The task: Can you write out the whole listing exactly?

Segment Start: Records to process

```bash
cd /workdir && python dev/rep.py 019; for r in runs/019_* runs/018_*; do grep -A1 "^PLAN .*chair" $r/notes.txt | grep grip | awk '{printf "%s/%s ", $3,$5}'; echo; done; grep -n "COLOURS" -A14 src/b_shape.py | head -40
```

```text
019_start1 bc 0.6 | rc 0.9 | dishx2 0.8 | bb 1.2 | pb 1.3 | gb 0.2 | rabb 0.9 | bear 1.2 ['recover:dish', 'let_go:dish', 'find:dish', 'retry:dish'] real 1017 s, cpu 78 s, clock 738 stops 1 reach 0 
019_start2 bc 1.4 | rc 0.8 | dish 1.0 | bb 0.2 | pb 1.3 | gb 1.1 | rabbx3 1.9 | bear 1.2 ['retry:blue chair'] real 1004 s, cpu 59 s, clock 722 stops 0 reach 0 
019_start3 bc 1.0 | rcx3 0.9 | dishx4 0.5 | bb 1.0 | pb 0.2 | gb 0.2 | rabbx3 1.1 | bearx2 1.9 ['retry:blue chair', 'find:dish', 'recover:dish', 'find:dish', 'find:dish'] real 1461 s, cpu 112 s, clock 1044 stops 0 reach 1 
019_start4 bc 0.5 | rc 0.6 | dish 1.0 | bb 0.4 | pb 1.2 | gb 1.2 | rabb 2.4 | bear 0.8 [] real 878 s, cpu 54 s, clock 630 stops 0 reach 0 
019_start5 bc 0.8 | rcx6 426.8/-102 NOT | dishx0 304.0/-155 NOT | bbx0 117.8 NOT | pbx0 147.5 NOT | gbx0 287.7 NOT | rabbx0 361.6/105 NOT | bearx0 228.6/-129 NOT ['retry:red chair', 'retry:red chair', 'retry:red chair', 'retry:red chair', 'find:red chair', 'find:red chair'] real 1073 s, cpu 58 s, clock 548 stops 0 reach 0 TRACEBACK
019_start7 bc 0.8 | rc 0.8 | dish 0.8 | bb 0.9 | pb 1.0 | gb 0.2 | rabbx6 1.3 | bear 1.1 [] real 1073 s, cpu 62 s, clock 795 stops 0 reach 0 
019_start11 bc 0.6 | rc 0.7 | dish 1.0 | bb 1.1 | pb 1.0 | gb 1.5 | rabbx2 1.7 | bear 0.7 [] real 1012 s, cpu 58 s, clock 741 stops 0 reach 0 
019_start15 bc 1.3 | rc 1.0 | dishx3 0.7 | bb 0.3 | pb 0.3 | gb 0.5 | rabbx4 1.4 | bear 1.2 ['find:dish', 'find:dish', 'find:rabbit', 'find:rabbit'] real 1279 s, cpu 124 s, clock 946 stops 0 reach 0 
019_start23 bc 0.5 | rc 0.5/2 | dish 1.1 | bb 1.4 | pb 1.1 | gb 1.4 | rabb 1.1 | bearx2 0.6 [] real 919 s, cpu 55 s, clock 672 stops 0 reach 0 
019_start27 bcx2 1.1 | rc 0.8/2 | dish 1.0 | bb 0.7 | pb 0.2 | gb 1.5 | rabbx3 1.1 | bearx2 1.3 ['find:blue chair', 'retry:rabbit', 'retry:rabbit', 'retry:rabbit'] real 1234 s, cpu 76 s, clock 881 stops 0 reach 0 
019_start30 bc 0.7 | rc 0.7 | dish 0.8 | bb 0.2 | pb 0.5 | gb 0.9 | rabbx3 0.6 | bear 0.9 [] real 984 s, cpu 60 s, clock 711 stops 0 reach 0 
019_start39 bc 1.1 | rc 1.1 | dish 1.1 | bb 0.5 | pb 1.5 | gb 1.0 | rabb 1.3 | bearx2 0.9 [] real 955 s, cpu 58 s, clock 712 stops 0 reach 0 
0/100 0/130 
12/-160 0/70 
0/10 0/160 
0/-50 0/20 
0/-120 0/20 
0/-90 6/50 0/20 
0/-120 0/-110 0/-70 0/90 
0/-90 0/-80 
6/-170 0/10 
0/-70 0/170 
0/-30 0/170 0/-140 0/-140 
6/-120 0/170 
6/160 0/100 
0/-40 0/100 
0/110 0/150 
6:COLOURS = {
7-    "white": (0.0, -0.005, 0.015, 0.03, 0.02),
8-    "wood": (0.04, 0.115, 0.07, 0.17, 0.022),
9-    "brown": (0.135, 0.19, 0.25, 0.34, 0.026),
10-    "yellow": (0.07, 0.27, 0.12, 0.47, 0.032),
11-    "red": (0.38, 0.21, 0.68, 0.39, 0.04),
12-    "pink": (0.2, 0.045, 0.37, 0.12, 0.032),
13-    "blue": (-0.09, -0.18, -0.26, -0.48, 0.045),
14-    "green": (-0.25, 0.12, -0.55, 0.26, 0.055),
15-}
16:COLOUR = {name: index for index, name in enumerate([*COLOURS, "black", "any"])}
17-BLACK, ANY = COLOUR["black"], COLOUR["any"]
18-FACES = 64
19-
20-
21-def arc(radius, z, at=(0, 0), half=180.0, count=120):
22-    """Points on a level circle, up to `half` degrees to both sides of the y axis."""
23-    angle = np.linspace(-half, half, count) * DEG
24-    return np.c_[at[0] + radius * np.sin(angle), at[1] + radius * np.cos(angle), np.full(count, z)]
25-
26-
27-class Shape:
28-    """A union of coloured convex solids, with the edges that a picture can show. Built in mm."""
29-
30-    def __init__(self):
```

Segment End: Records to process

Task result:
```bash
cd /workdir && python dev/rep.py 019; for r in runs/019_* runs/018_*; do grep -A1 "^PLAN .*chair" $r/notes.txt | grep grip | awk '{printf "%s/%s ", $3,$5}'; echo; done; grep -n "COLOURS" -A14 src/b_shape.py | head -40
```

```text
019_start1 bc 0.6 | rc 0.9 | dishx2 0.8 | bb 1.2 | pb 1.3 | gb 0.2 | rabb 0.9 | bear 1.2 ['recover:dish', 'let_go:dish', 'find:dish', 'retry:dish'] real 1017 s, cpu 78 s, clock 738 stops 1 reach 0 
019_start2 bc 1.4 | rc 0.8 | dish 1.0 | bb 0.2 | pb 1.3 | gb 1.1 | rabbx3 1.9 | bear 1.2 ['retry:blue chair'] real 1004 s, cpu 59 s, clock 722 stops 0 reach 0 
019_start3 bc 1.0 | rcx3 0.9 | dishx4 0.5 | bb 1.0 | pb 0.2 | gb 0.2 | rabbx3 1.1 | bearx2 1.9 ['retry:blue chair', 'find:dish', 'recover:dish', 'find:dish', 'find:dish'] real 1461 s, cpu 112 s, clock 1044 stops 0 reach 1 
019_start4 bc 0.5 | rc 0.6 | dish 1.0 | bb 0.4 | pb 1.2 | gb 1.2 | rabb 2.4 | bear 0.8 [] real 878 s, cpu 54 s, clock 630 stops 0 reach 0 
019_start5 bc 0.8 | rcx6 426.8/-102 NOT | dishx0 304.0/-155 NOT | bbx0 117.8 NOT | pbx0 147.5 NOT | gbx0 287.7 NOT | rabbx0 361.6/105 NOT | bearx0 228.6/-129 NOT ['retry:red chair', 'retry:red chair', 'retry:red chair', 'retry:red chair', 'find:red chair', 'find:red chair'] real 1073 s, cpu 58 s, clock 548 stops 0 reach 0 TRACEBACK
019_start7 bc 0.8 | rc 0.8 | dish 0.8 | bb 0.9 | pb 1.0 | gb 0.2 | rabbx6 1.3 | bear 1.1 [] real 1073 s, cpu 62 s, clock 795 stops 0 reach 0 
019_start11 bc 0.6 | rc 0.7 | dish 1.0 | bb 1.1 | pb 1.0 | gb 1.5 | rabbx2 1.7 | bear 0.7 [] real 1012 s, cpu 58 s, clock 741 stops 0 reach 0 
019_start15 bc 1.3 | rc 1.0 | dishx3 0.7 | bb 0.3 | pb 0.3 | gb 0.5 | rabbx4 1.4 | bear 1.2 ['find:dish', 'find:dish', 'find:rabbit', 'find:rabbit'] real 1279 s, cpu 124 s, clock 946 stops 0 reach 0 
019_start23 bc 0.5 | rc 0.5/2 | dish 1.1 | bb 1.4 | pb 1.1 | gb 1.4 | rabb 1.1 | bearx2 0.6 [] real 919 s, cpu 55 s, clock 672 stops 0 reach 0 
019_start27 bcx2 1.1 | rc 0.8/2 | dish 1.0 | bb 0.7 | pb 0.2 | gb 1.5 | rabbx3 1.1 | bearx2 1.3 ['find:blue chair', 'retry:rabbit', 'retry:rabbit', 'retry:rabbit'] real 1234 s, cpu 76 s, clock 881 stops 0 reach 0 
019_start30 bc 0.7 | rc 0.7 | dish 0.8 | bb 0.2 | pb 0.5 | gb 0.9 | rabbx3 0.6 | bear 0.9 [] real 984 s, cpu 60 s, clock 711 stops 0 reach 0 
019_start39 bc 1.1 | rc 1.1 | dish 1.1 | bb 0.5 | pb 1.5 | gb 1.0 | rabb 1.3 | bearx2 0.9 [] real 955 s, cpu 58 s, clock 712 stops 0 reach 0 
0/100 0/130 
12/-160 0/70 
0/10 0/160 
0/-50 0/20 
0/-120 0/20 
0/-90 6/50 0/20 
0/-120 0/-110 0/-70 0/90 
0/-90 0/-80 
6/-170 0/10 
0/-70 0/170 
0/-30 0/170 0/-140 0/-140 
6/-120 0/170 
6/160 0/100 
0/-40 0/100 
0/110 0/150 
6:COLOURS = {
7-    "white": (0.0, -0.005, 0.015, 0.03, 0.02),
8-    "wood": (0.04, 0.115, 0.07, 0.17, 0.022),
9-    "brown": (0.135, 0.19, 0.25, 0.34, 0.026),
10-    "yellow": (0.07, 0.27, 0.12, 0.47, 0.032),
11-    "red": (0.38, 0.21, 0.68, 0.39, 0.04),
12-    "pink": (0.2, 0.045, 0.37, 0.12, 0.032),
13-    "blue": (-0.09, -0.18, -0.26, -0.48, 0.045),
14-    "green": (-0.25, 0.12, -0.55, 0.26, 0.055),
15-}
16:COLOUR = {name: index for index, name in enumerate([*COLOURS, "black", "any"])}
17-BLACK, ANY = COLOUR["black"], COLOUR["any"]
18-FACES = 64
19-
20-
21-def arc(radius, z, at=(0, 0), half=180.0, count=120):
22-    """Points on a level circle, up to `half` degrees to both sides of the y axis."""
23-    angle = np.linspace(-half, half, count) * DEG
24-    return np.c_[at[0] + radius * np.sin(angle), at[1] + radius * np.cos(angle), np.full(count, z)]
25-
26-
27-class Shape:
28-    """A union of coloured convex solids, with the edges that a picture can show. Built in mm."""
29-
30-    def __init__(self):
```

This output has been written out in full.